蔡長孺忽視他的目光,疑惑的看向花小滿,“你哪裏來的這麽多銀子?”
花小滿諷刺道:“自然是掙的,還能是偷是搶?”
想了想,又加了一句,“我這個醜女自然也不能去賣!”
蔡長孺頓時啞了炮。
最終花了八兩銀子才把馬車配齊,花小滿往裏一坐,“你來趕車,我們去大采購了。”
米面糖鹽,雞鴨鵝蛋,幾乎裝了大半車廂。
又繞到金縷衣,“金雲來,衣裳你改好了幾套了?”
小夥計捧着兩秋兩冬四套男裝、四套女裝跑了出來,拱手遞給蔡長孺。
“回花掌櫃的話,店裏繡娘齊上陣,也隻來得及改了八套,您畫的衣裳樣子,繡娘也在研究了,做好了就給您送到府上。”
花小滿點點頭,“行,去前衛村打聽蔡長孺家就是了。對了,你告訴金雲來,我畫的樣子不能在金縷衣售賣啊,降低了我衣裳的檔次。

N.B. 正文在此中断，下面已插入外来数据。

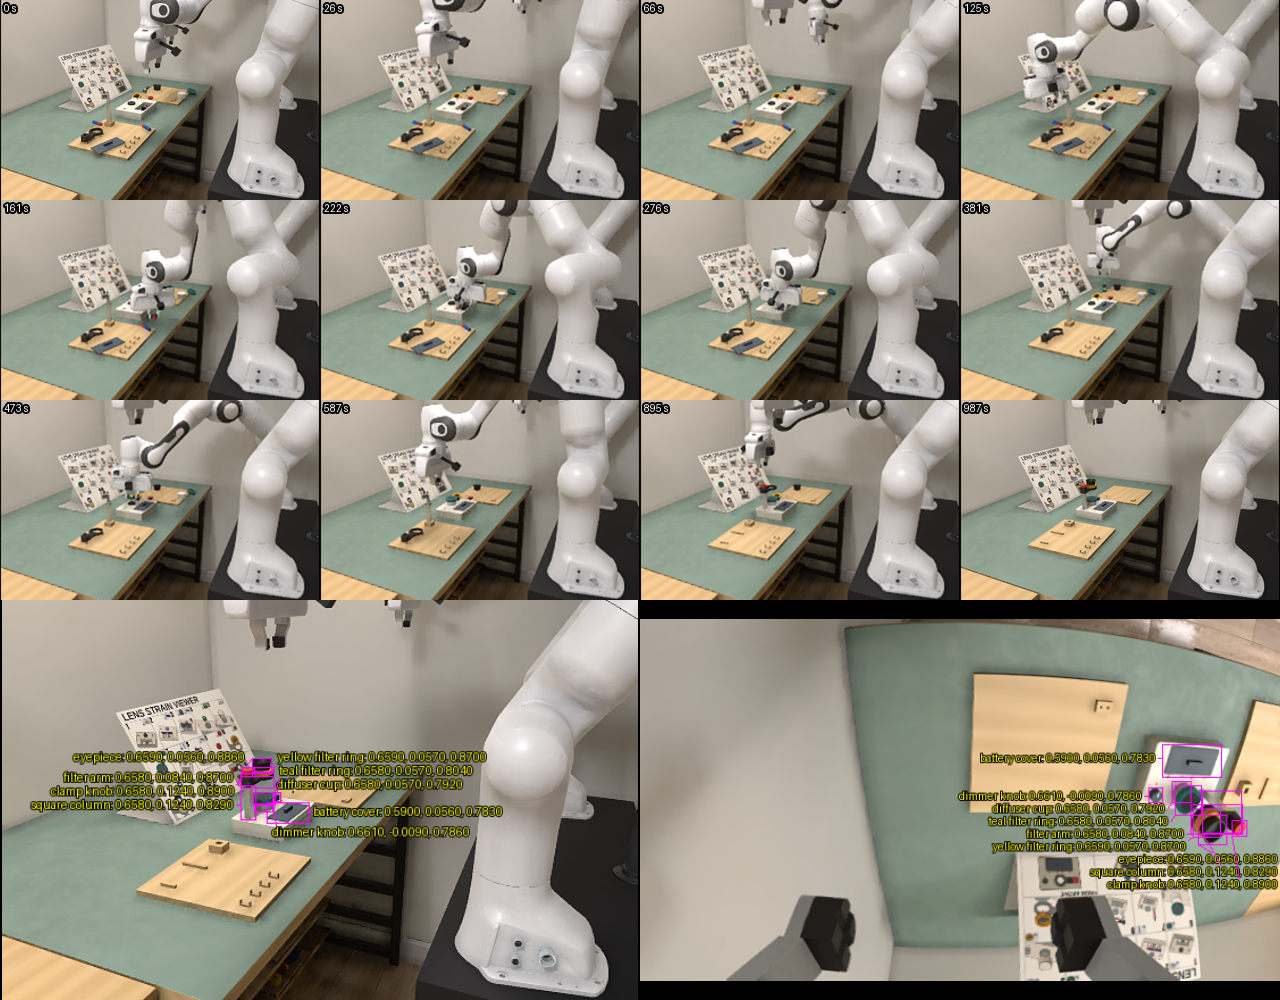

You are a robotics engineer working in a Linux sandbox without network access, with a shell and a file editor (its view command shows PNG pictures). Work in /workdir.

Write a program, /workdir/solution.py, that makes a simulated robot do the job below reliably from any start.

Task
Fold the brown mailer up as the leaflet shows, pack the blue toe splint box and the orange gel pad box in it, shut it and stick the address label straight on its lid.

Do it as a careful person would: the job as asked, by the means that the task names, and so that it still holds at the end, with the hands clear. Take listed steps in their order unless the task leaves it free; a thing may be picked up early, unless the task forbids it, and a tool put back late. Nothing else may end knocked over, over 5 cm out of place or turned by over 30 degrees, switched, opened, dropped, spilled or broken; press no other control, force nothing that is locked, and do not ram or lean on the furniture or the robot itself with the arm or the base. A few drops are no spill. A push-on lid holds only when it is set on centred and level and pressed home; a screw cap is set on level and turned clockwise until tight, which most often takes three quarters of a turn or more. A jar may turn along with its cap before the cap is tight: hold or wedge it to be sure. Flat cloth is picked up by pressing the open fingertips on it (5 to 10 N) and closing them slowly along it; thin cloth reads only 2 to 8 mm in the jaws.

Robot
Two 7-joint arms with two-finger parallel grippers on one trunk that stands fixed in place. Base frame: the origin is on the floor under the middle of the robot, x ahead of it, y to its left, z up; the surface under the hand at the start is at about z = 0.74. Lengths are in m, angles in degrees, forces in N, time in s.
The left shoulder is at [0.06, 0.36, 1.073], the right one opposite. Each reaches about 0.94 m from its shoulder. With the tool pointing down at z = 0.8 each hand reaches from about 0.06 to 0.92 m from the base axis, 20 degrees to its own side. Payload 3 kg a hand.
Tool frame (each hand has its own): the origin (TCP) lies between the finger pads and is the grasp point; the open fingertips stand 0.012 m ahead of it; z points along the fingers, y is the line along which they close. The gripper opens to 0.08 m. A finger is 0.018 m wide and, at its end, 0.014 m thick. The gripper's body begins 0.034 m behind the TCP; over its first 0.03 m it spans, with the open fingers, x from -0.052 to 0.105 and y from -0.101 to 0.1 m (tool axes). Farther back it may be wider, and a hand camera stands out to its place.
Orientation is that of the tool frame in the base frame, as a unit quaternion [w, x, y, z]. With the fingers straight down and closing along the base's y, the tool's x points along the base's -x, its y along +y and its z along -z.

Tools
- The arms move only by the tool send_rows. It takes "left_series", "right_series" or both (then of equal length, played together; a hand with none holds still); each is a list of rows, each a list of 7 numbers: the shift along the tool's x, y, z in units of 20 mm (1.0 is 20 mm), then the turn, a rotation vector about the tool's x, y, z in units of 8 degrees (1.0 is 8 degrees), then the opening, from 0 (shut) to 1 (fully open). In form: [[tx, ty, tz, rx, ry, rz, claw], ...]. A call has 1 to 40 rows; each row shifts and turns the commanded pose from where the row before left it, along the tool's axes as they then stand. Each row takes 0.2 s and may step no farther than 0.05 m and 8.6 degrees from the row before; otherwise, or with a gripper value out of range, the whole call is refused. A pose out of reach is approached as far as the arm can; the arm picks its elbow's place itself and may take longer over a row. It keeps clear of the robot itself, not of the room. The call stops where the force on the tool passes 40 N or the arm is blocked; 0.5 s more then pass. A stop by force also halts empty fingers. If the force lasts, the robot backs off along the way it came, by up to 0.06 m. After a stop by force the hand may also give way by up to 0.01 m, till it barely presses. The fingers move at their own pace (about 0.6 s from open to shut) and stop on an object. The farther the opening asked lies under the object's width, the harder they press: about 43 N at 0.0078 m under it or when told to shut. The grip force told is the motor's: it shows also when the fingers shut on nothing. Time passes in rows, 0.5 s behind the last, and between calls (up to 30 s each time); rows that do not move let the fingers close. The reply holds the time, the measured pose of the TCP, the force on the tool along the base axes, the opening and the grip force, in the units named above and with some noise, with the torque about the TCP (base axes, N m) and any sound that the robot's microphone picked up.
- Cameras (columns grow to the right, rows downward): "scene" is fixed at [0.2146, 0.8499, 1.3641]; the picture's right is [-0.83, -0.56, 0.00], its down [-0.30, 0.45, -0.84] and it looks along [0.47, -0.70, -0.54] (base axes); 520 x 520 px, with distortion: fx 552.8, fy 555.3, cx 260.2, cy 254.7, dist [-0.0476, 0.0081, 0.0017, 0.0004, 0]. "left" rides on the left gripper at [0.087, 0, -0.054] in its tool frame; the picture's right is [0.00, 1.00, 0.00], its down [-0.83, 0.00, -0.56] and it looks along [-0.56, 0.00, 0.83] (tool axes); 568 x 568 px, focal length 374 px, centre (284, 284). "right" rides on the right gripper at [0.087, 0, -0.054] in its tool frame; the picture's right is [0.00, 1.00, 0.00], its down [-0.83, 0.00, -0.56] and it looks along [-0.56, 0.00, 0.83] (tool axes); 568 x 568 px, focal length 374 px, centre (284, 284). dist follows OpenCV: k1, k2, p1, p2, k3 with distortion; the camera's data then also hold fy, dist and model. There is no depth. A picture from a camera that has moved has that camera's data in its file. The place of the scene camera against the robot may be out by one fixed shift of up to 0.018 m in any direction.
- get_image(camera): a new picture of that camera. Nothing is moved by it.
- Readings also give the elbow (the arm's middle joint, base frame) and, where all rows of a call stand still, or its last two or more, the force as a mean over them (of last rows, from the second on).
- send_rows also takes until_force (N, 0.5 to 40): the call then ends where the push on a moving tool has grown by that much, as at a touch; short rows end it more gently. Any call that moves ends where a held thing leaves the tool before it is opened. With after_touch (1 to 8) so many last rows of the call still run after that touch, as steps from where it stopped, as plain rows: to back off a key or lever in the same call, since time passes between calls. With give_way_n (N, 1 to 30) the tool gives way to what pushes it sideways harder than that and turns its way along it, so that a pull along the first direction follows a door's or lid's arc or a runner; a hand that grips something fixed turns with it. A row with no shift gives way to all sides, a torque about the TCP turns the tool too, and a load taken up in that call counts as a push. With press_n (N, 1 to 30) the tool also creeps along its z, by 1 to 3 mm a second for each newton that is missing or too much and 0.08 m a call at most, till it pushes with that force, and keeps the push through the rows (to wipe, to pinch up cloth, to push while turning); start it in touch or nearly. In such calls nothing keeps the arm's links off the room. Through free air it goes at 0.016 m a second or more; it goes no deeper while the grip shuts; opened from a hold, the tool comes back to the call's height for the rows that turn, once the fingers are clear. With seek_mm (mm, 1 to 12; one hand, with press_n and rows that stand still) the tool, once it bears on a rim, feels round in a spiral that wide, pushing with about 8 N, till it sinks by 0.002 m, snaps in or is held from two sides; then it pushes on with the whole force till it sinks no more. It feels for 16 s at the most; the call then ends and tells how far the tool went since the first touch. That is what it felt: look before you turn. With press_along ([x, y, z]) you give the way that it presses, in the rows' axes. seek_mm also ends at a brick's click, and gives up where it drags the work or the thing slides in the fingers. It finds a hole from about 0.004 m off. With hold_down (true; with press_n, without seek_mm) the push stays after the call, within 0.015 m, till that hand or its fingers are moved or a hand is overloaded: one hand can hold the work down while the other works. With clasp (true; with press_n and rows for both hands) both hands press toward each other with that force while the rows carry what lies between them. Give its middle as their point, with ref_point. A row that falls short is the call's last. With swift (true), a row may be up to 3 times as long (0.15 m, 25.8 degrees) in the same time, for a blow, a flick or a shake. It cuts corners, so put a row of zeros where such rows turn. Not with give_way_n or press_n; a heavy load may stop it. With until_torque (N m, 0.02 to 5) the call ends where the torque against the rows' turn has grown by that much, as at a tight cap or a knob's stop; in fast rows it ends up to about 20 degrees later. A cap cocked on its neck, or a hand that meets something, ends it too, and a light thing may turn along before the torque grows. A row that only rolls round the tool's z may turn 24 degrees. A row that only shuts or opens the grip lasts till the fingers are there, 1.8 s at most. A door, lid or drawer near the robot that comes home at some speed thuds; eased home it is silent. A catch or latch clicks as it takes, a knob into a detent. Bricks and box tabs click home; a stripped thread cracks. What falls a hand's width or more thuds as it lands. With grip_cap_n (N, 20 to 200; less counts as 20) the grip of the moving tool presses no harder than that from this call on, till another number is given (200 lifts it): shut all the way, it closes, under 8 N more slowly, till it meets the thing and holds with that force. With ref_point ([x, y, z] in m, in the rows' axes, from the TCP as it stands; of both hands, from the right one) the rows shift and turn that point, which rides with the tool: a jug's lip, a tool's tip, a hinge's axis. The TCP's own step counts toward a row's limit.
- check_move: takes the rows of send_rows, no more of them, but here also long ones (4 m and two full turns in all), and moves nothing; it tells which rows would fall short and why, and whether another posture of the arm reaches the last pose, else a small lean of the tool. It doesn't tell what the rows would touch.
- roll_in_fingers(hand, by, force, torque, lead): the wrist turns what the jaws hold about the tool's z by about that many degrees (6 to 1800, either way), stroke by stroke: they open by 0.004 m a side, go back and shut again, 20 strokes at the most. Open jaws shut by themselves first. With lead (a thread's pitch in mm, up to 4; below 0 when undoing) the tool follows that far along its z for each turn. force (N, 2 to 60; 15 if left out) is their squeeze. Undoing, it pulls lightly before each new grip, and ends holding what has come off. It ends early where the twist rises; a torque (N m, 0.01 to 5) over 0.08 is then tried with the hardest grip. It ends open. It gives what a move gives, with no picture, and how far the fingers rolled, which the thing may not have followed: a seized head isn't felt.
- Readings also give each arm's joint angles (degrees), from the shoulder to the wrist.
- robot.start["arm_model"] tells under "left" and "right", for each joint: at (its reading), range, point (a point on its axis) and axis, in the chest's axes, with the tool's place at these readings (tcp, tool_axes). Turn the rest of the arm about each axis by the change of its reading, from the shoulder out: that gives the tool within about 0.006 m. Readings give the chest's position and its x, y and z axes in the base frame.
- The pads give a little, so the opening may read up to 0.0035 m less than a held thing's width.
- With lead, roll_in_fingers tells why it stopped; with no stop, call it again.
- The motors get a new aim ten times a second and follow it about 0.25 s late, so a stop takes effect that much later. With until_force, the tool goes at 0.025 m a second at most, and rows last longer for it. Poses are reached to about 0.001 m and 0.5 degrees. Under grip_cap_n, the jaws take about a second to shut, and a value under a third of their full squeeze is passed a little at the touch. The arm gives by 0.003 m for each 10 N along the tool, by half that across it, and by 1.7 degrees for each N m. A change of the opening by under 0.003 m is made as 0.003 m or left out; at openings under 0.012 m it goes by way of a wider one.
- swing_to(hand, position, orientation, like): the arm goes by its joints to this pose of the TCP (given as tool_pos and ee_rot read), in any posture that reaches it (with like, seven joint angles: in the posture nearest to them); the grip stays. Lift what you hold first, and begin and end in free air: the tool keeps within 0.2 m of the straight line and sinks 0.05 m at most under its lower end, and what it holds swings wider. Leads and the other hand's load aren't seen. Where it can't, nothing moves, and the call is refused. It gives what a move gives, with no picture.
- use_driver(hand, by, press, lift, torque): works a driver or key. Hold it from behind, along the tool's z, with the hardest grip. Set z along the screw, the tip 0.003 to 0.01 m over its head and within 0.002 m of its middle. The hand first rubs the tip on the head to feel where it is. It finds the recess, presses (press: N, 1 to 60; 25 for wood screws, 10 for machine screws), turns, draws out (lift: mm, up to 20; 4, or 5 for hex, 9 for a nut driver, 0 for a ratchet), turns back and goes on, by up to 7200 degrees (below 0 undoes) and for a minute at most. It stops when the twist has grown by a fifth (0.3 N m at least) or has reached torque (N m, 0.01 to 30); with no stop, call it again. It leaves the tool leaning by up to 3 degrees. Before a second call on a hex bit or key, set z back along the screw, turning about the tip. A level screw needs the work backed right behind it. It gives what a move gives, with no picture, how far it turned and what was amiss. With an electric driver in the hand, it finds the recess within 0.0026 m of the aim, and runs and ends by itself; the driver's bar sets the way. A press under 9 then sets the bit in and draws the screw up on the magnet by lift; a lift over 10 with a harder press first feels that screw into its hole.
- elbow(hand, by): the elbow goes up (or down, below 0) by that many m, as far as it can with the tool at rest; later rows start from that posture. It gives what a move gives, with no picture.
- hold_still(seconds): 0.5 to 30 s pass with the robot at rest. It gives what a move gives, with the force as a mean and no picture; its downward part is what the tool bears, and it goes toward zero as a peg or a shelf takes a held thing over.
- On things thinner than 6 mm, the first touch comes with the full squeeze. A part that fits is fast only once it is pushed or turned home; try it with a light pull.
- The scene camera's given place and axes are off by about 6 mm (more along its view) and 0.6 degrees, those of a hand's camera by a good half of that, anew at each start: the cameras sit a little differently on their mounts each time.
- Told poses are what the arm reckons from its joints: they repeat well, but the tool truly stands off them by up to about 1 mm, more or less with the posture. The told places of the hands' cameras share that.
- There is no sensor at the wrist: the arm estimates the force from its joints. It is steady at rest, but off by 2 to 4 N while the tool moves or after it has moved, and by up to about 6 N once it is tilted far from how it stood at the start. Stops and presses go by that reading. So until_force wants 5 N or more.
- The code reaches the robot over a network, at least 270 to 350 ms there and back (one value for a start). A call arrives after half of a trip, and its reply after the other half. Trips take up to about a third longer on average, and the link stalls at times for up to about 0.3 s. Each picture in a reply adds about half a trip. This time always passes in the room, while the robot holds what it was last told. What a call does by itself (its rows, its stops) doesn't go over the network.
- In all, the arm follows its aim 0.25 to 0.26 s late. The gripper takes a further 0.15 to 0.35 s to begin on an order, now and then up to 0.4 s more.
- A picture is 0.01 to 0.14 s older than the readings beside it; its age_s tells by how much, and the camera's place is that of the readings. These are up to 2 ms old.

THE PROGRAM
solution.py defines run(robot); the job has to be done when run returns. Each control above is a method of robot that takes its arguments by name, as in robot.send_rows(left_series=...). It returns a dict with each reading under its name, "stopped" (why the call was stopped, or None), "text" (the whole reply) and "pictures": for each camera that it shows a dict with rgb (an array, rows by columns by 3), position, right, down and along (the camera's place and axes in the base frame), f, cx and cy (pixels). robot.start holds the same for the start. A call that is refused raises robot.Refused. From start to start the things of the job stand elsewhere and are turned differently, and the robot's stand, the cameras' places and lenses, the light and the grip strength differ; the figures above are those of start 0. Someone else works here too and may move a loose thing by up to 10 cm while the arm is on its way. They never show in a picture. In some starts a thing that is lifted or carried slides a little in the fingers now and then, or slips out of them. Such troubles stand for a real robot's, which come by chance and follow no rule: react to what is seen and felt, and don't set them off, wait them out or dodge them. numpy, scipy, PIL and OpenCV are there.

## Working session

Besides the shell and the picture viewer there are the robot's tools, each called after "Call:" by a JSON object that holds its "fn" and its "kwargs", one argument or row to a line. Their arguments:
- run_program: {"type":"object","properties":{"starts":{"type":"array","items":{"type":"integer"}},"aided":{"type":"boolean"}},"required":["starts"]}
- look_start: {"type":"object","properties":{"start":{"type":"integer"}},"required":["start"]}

”
回程路上,悶聲不吭的蔡長孺忽然問道:“你還會做衣裳?”
“這有什麽稀奇,我會的可多着呢。”
蔡長孺回頭還想說什麽,猛地瞥見前頭奔出來一人,吓得他趕緊勒緊缰繩,将馬車堪堪停住。後頭,花小滿慣性摔了出去,正摔在漢子背上。
肥婆捂着流血的右鼻孔,罵道:“我天哪,你是石頭人嗎?我這和摔地上有什麽區别?”
話音才落,瞥見他臀部忽然金光閃閃,帶血的手頓時摸了過去。